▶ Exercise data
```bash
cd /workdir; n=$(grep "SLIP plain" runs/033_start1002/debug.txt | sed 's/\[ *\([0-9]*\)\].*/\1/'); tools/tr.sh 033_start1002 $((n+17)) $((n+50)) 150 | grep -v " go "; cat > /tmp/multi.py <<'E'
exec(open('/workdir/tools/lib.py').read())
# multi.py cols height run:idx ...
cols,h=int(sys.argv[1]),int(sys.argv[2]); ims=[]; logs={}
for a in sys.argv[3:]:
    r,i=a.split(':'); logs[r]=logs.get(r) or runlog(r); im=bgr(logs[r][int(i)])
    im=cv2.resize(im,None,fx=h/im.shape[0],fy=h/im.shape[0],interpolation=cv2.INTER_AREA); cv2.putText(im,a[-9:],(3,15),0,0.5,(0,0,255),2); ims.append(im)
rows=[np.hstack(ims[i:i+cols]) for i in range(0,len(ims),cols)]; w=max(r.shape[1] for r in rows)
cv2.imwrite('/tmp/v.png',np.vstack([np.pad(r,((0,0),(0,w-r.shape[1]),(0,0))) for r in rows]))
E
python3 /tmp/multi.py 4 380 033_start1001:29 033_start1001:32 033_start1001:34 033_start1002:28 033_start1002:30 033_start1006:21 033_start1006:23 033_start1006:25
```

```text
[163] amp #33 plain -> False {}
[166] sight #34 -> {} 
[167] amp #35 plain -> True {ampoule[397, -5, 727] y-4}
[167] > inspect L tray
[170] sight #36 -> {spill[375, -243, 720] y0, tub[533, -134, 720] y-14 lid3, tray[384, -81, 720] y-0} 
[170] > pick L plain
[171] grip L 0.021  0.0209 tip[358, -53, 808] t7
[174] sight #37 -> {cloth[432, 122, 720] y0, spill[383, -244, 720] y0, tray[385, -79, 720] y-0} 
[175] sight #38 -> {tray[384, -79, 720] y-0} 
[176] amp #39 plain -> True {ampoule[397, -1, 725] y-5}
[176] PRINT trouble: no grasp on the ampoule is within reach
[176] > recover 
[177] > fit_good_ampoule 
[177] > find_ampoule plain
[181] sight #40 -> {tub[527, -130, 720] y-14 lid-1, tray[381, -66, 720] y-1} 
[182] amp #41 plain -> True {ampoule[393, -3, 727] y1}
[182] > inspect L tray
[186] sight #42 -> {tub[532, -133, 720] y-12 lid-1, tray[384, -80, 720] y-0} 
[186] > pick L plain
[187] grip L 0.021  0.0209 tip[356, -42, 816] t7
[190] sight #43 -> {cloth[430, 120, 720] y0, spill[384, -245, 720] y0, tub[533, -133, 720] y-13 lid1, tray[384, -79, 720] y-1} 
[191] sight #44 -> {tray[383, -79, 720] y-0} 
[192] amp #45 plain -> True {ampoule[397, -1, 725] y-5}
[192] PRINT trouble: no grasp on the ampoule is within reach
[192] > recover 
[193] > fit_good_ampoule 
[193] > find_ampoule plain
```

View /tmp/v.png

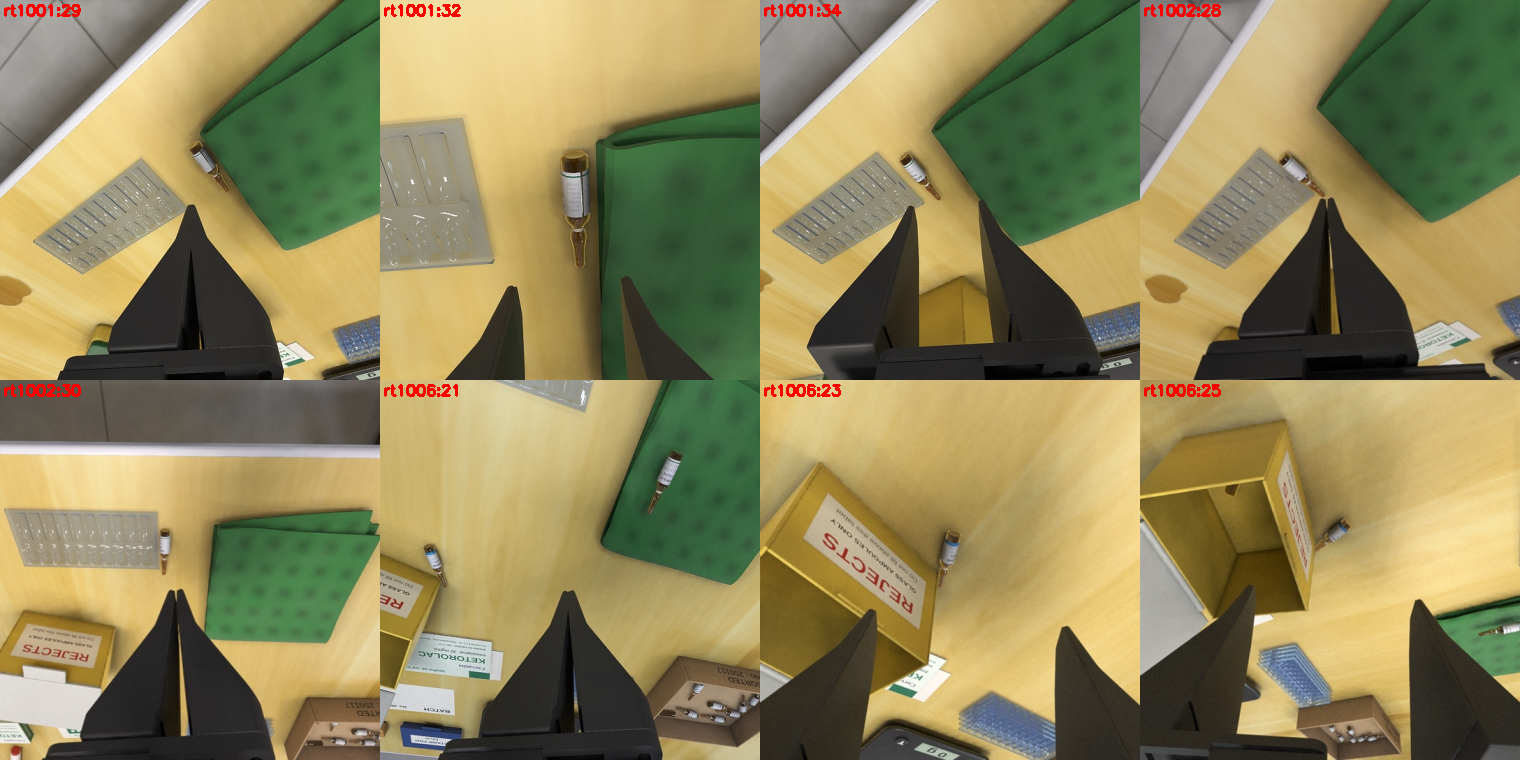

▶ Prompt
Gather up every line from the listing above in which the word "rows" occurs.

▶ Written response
rows=[np.hstack(ims[i:i+cols]) for i in range(0,len(ims),cols)]; w=max(r.shape[1] for r in rows)
cv2.imwrite('/tmp/v.png',np.vstack([np.pad(r,((0,0),(0,w-r.shape[1]),(0,0))) for r in rows]))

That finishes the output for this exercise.